Le 8 novembre 2024, le Conseil d'État a annulé le décret qui interdisait les emballages plastiques autour des fruits et légumes frais. Pas sur le fond : la Commission européenne avait demandé à la France de suspendre son texte, parce qu'un règlement européen en préparation couvrait exactement le même terrain. Ce règlement est désormais en vigueur. Le règlement (UE) 2025/40 du 19 décembre 2024 sur les emballages et les déchets d'emballages, le PPWR, est entré en vigueur le 11 février 2025 et s'applique dans tous les États membres à partir du 12 août 2026, sans transposition. Pour une entreprise française, la question n'est plus de savoir si la réglementation emballages change. C'est de savoir ce qui survit du droit national : la loi AGEC, le décret 3R, la signalétique Triman et le bonus-malus des éco-contributions.

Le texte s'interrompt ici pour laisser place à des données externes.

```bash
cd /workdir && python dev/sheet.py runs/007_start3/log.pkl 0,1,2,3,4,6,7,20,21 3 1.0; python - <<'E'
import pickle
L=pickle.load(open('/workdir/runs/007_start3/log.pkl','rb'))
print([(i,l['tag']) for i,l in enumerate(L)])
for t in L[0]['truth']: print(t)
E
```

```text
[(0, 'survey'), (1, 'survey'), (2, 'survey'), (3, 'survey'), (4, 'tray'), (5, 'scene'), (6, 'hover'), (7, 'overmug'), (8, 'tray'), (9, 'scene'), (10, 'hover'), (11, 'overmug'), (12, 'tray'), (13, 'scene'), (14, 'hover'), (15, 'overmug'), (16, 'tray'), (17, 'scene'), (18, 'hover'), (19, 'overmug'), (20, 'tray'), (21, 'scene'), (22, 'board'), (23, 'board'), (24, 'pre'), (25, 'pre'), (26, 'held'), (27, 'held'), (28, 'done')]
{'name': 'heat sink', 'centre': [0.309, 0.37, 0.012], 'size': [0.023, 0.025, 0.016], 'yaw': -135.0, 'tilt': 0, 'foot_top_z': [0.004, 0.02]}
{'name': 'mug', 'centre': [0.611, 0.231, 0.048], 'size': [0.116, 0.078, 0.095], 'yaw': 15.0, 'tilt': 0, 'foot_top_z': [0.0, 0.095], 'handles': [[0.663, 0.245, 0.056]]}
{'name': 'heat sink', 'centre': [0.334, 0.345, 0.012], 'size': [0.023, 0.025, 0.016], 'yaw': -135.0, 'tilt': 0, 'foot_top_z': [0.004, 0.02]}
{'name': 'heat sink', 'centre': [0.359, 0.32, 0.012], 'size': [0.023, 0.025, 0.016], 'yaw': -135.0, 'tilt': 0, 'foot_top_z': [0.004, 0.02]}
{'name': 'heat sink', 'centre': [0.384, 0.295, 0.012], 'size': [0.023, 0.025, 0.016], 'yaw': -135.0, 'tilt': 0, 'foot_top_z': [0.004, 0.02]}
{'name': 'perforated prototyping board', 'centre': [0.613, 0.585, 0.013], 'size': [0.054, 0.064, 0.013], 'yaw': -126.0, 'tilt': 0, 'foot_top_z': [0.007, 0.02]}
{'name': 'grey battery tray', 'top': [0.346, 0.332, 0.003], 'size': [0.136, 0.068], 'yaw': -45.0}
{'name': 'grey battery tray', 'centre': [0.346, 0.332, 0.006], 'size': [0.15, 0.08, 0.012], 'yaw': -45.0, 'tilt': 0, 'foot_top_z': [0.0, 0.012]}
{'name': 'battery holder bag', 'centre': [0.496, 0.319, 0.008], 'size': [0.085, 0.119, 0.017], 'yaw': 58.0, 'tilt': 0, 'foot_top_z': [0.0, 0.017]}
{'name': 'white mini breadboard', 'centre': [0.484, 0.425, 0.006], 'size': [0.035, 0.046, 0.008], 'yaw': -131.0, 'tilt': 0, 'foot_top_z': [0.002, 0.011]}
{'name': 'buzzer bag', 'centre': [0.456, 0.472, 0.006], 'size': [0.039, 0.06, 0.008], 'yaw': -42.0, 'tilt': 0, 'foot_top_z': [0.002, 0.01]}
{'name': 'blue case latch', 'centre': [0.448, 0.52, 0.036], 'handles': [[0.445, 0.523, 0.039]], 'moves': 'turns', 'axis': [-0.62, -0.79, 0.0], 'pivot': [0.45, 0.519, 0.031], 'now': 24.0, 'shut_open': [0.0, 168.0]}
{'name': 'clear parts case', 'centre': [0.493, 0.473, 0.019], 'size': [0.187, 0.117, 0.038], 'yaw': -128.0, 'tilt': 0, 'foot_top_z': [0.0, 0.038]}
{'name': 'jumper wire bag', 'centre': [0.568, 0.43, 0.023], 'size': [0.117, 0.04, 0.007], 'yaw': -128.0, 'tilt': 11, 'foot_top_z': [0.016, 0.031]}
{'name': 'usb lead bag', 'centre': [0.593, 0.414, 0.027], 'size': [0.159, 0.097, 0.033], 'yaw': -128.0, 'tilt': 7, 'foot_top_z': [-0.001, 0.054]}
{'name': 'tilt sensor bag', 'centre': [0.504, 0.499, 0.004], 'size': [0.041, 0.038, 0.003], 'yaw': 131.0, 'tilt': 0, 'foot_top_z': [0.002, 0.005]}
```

La France a légiféré la première, et souvent plus tôt que Bruxelles

La loi anti-gaspillage pour une économie circulaire du 10 février 2020 (loi AGEC, n° 2020-105) a fixé un objectif national : la fin de la mise sur le marché des emballages plastiques à usage unique en 2040, atteinte par décrets quinquennaux. Le premier, le décret « 3R » du 29 avril 2021 (n° 2021-517, pour réduction, réemploi, recyclage), couvrait 2021-2025 : réduire de 20 % les emballages plastiques à usage unique d'ici fin 2025 par rapport au tonnage 2018, dont au moins la moitié par réemploi, tendre vers la suppression des emballages plastiques « inutiles », et viser 100 % de recyclage au 1er janvier 2025.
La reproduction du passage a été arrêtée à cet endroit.